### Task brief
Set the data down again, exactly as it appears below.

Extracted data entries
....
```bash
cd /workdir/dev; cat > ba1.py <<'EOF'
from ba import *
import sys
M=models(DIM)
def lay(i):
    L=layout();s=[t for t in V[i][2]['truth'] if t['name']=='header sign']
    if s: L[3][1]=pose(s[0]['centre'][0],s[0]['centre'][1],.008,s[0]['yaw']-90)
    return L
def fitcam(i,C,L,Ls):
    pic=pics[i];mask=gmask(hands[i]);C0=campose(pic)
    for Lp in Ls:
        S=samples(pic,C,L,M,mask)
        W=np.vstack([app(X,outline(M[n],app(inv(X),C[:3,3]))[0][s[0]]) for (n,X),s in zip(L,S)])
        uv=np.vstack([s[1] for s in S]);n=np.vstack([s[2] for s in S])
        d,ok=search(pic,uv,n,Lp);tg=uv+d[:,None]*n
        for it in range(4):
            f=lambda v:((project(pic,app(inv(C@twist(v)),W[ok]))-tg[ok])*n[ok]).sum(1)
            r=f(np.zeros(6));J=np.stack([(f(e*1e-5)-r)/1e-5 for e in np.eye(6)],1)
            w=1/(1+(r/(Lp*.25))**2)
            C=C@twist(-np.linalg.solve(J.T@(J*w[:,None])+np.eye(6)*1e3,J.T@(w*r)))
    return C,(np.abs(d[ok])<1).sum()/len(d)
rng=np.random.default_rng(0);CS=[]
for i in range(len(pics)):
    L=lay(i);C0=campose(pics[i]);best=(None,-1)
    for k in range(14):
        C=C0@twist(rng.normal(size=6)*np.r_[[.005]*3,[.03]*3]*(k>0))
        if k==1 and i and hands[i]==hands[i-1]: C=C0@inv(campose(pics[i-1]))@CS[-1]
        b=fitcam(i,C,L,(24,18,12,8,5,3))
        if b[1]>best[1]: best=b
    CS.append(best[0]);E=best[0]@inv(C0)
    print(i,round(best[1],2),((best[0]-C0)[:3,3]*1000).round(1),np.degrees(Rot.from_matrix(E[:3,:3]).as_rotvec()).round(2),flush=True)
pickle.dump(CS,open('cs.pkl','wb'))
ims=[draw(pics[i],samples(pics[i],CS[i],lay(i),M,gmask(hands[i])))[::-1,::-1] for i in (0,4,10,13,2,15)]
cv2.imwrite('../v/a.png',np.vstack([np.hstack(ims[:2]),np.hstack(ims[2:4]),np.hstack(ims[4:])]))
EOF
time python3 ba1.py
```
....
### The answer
```bash
cd /workdir/dev; cat > ba1.py <<'EOF'
from ba import *
import sys
M=models(DIM)
def lay(i):
    L=layout();s=[t for t in V[i][2]['truth'] if t['name']=='header sign']
    if s: L[3][1]=pose(s[0]['centre'][0],s[0]['centre'][1],.008,s[0]['yaw']-90)
    return L
def fitcam(i,C,L,Ls):
    pic=pics[i];mask=gmask(hands[i]);C0=campose(pic)
    for Lp in Ls:
        S=samples(pic,C,L,M,mask)
        W=np.vstack([app(X,outline(M[n],app(inv(X),C[:3,3]))[0][s[0]]) for (n,X),s in zip(L,S)])
        uv=np.vstack([s[1] for s in S]);n=np.vstack([s[2] for s in S])
        d,ok=search(pic,uv,n,Lp);tg=uv+d[:,None]*n
        for it in range(4):
            f=lambda v:((project(pic,app(inv(C@twist(v)),W[ok]))-tg[ok])*n[ok]).sum(1)
            r=f(np.zeros(6));J=np.stack([(f(e*1e-5)-r)/1e-5 for e in np.eye(6)],1)
            w=1/(1+(r/(Lp*.25))**2)
            C=C@twist(-np.linalg.solve(J.T@(J*w[:,None])+np.eye(6)*1e3,J.T@(w*r)))
    return C,(np.abs(d[ok])<1).sum()/len(d)
rng=np.random.default_rng(0);CS=[]
for i in range(len(pics)):
    L=lay(i);C0=campose(pics[i]);best=(None,-1)
    for k in range(14):
        C=C0@twist(rng.normal(size=6)*np.r_[[.005]*3,[.03]*3]*(k>0))
        if k==1 and i and hands[i]==hands[i-1]: C=C0@inv(campose(pics[i-1]))@CS[-1]
        b=fitcam(i,C,L,(24,18,12,8,5,3))
        if b[1]>best[1]: best=b
    CS.append(best[0]);E=best[0]@inv(C0)
    print(i,round(best[1],2),((best[0]-C0)[:3,3]*1000).round(1),np.degrees(Rot.from_matrix(E[:3,:3]).as_rotvec()).round(2),flush=True)
pickle.dump(CS,open('cs.pkl','wb'))
ims=[draw(pics[i],samples(pics[i],CS[i],lay(i),M,gmask(hands[i])))[::-1,::-1] for i in (0,4,10,13,2,15)]
cv2.imwrite('../v/a.png',np.vstack([np.hstack(ims[:2]),np.hstack(ims[2:4]),np.hstack(ims[4:])]))
EOF
time python3 ba1.py
```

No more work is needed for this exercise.